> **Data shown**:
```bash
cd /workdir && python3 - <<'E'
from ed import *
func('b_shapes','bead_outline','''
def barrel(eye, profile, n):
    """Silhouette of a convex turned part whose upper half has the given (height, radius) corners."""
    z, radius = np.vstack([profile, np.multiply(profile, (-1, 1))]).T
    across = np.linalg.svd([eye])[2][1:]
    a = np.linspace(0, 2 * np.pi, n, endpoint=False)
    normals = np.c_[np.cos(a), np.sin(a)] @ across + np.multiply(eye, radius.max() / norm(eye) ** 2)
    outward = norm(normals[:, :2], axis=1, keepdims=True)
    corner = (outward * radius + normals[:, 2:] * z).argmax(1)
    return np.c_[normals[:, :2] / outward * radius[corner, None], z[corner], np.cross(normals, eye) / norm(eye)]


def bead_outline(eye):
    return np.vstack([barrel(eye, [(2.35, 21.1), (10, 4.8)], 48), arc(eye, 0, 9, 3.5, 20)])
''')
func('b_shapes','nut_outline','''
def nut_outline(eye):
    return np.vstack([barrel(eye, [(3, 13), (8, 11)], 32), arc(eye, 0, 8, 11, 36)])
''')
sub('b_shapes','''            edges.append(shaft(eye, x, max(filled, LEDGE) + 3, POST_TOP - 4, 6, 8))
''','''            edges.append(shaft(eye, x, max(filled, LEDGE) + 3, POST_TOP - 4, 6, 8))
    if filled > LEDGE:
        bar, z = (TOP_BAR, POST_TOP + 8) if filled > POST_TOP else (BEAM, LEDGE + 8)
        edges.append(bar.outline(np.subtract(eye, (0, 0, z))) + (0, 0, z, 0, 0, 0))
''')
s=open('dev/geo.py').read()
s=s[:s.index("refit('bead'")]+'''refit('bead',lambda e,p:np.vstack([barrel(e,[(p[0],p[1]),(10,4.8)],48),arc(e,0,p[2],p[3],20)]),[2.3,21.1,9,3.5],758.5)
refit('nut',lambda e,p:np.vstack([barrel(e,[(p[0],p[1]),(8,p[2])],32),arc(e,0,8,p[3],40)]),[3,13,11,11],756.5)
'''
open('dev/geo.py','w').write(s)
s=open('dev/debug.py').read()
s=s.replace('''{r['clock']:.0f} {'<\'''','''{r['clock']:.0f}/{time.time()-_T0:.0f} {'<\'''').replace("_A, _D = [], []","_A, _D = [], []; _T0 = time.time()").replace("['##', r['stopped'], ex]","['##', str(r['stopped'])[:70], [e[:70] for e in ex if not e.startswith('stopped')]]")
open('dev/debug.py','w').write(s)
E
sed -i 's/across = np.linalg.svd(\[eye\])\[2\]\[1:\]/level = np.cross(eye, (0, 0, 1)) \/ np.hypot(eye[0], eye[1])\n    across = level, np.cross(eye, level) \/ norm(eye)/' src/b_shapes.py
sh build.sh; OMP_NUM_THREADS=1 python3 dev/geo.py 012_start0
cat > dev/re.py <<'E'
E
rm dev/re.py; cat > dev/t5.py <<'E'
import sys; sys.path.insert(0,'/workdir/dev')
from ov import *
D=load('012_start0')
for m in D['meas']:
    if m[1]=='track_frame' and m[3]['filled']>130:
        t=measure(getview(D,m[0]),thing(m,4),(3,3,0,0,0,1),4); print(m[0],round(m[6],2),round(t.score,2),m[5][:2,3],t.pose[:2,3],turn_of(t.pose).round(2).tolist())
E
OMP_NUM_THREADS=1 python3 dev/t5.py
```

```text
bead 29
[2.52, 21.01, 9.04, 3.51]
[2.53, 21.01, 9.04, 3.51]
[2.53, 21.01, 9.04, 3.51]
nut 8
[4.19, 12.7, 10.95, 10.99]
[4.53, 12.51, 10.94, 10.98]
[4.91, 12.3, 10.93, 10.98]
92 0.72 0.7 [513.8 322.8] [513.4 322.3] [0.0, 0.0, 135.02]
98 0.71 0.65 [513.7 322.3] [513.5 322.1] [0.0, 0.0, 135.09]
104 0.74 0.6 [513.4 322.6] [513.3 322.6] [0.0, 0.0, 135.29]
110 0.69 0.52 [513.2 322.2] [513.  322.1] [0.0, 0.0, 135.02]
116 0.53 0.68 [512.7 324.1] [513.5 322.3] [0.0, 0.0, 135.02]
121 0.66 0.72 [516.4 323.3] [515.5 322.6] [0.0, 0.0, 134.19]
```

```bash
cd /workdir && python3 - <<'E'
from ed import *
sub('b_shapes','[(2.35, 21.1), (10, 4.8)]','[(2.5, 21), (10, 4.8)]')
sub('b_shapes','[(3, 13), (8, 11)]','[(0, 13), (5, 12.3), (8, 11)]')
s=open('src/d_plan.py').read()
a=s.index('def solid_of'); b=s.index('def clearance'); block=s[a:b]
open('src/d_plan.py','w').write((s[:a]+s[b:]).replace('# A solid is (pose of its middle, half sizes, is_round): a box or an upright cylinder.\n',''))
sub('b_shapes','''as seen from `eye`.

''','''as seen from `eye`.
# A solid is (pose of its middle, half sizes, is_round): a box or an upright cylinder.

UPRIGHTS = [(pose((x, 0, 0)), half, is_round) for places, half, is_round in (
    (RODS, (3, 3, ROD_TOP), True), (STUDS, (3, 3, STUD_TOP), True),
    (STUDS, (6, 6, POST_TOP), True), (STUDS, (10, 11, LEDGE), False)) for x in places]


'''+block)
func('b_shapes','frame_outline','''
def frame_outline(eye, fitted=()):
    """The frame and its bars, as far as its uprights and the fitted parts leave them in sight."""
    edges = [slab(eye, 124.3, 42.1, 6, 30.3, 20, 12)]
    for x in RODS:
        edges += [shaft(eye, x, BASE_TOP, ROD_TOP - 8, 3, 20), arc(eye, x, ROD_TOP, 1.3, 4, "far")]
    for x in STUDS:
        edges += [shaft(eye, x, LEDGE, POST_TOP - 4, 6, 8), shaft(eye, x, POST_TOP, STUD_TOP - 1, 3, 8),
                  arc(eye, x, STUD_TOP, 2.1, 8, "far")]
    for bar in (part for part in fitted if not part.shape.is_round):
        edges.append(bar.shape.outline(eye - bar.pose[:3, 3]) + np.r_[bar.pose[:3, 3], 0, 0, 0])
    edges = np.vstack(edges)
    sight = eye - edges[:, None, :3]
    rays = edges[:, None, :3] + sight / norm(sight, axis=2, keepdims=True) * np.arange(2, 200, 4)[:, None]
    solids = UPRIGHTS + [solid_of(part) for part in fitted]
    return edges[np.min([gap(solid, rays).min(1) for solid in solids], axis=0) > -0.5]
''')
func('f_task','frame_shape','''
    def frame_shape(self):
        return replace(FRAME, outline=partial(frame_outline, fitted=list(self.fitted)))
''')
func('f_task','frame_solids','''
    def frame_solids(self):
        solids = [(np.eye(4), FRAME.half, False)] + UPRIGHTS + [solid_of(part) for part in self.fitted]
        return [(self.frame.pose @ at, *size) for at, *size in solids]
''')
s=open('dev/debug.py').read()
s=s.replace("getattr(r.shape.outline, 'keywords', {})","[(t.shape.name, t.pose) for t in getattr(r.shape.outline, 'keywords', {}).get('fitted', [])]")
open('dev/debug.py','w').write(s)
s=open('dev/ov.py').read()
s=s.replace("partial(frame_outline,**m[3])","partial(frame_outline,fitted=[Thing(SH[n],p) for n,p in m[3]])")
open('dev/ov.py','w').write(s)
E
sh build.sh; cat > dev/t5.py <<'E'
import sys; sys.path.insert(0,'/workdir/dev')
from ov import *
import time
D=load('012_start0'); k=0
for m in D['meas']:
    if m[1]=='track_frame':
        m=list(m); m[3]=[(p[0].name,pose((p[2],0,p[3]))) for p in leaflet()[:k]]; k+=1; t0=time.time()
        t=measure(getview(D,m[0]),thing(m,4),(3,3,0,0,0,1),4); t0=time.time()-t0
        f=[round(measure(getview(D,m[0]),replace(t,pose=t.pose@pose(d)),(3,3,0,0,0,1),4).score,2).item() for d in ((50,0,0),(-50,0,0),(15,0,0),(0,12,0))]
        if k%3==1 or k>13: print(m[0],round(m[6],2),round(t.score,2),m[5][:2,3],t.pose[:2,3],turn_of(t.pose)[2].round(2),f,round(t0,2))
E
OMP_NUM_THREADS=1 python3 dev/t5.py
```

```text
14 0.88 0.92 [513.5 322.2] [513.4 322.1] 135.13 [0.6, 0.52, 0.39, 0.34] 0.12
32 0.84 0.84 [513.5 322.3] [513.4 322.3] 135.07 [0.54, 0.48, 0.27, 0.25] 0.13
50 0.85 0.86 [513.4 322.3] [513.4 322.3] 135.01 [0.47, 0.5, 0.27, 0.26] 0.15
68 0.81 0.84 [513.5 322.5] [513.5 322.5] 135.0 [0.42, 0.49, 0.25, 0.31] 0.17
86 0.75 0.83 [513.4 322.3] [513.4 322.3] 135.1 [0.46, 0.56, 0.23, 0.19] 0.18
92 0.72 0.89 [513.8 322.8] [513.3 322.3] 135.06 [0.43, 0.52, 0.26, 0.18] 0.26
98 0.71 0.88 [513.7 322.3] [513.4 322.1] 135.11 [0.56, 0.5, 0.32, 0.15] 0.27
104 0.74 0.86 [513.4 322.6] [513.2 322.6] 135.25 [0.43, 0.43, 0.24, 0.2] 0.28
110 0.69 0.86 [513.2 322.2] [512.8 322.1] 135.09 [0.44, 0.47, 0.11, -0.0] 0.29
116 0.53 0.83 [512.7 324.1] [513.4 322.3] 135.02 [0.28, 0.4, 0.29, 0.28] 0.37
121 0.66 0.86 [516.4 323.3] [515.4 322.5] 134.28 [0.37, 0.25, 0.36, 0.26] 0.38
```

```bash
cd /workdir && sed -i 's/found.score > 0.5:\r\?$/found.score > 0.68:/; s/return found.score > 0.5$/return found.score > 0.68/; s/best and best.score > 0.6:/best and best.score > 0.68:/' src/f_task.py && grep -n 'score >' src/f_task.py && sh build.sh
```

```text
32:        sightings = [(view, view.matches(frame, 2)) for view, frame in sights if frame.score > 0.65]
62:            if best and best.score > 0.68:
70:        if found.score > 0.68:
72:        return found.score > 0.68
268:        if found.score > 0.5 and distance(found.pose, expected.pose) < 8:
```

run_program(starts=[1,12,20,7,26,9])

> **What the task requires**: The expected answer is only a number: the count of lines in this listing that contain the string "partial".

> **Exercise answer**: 2